Advantages of Electrospinning Biomimetic Scaffolds for the Current Trend of Tissue Engineering Applications

Abstract

The need for artificial human implants has largely increased recently due to the scarcity of organ donors. Currently, lots of work is taking place in tissue-engineered scaffolds preparation for the replacement of damaged human body parts. Biomimetic nanofibrous scaffolds can mimic the native extracellular matrix (ECM) and provide properties suitable to restore natural tissue performances for tissue regeneration in biomedical applications. The scaffolds prepared should be biocompatible with suitable properties to mimic the natural ECM. These biomimetic artificial scaffolds for human implants are actively produced using electrospun fibrous mats. Electrospinning is more advantageous for fabricating biomimicking scaffolds for tissue engineering applications. Specific functional materials can be easily incorporated with fibers using this electrospinning technique.
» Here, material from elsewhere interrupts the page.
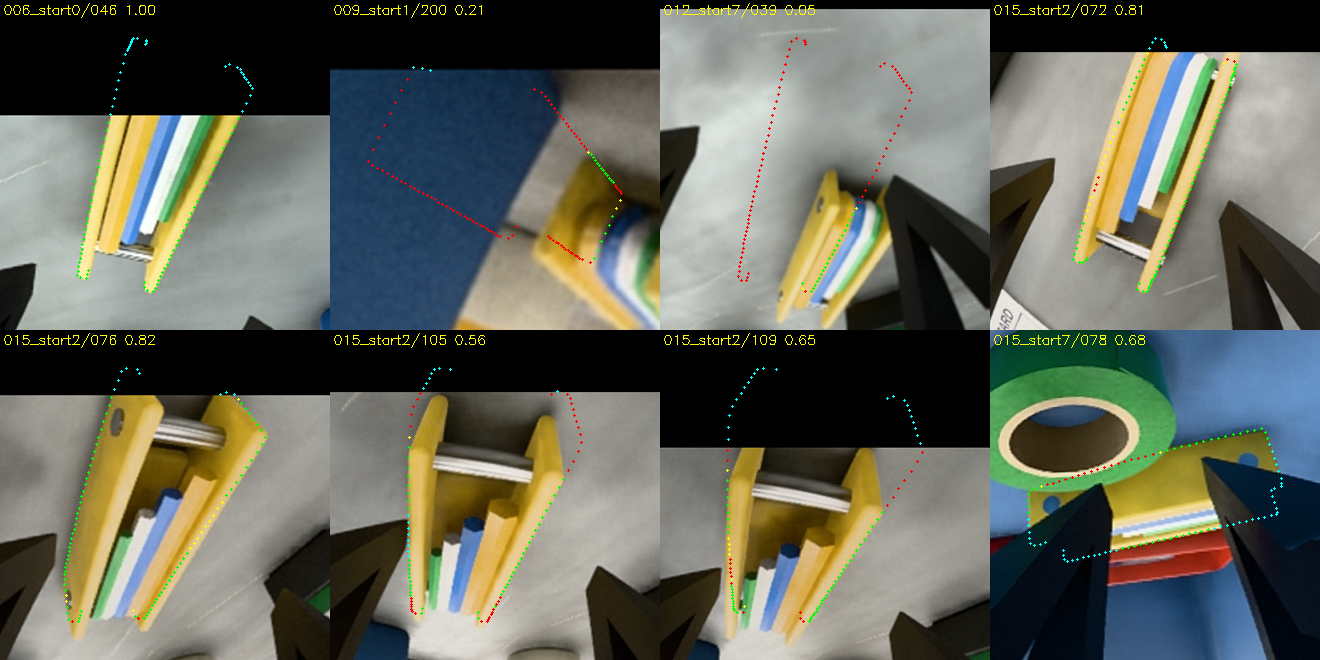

It is an advanced, cheapest, simple, and high-yielding technique used to produce polymeric fibers at nanoscale levels, which are very useful for face masks and biomimetic scaffolds. Recently, researchers are focusing on electrospun nanofibrous materials for various applications due to their extensive properties like high porous structure and suitable biochemical and mechanical properties. This review summarizes the details of novel polymeric or non-polymeric materials used to fabricate nanofibrous scaffolds and its parameters optimization for the nanofibrous structure to inherit multifunctional properties of nanofibers as scaffolds for tissue engineering. The advantages of electrospun nanofibrous mats for bioinspired artificial implants are also summarized, concentrating on electrospinning materials and fabrication parameters. It also briefs the latest developments of electrospun polymeric scaffolds in tissue engineering applications.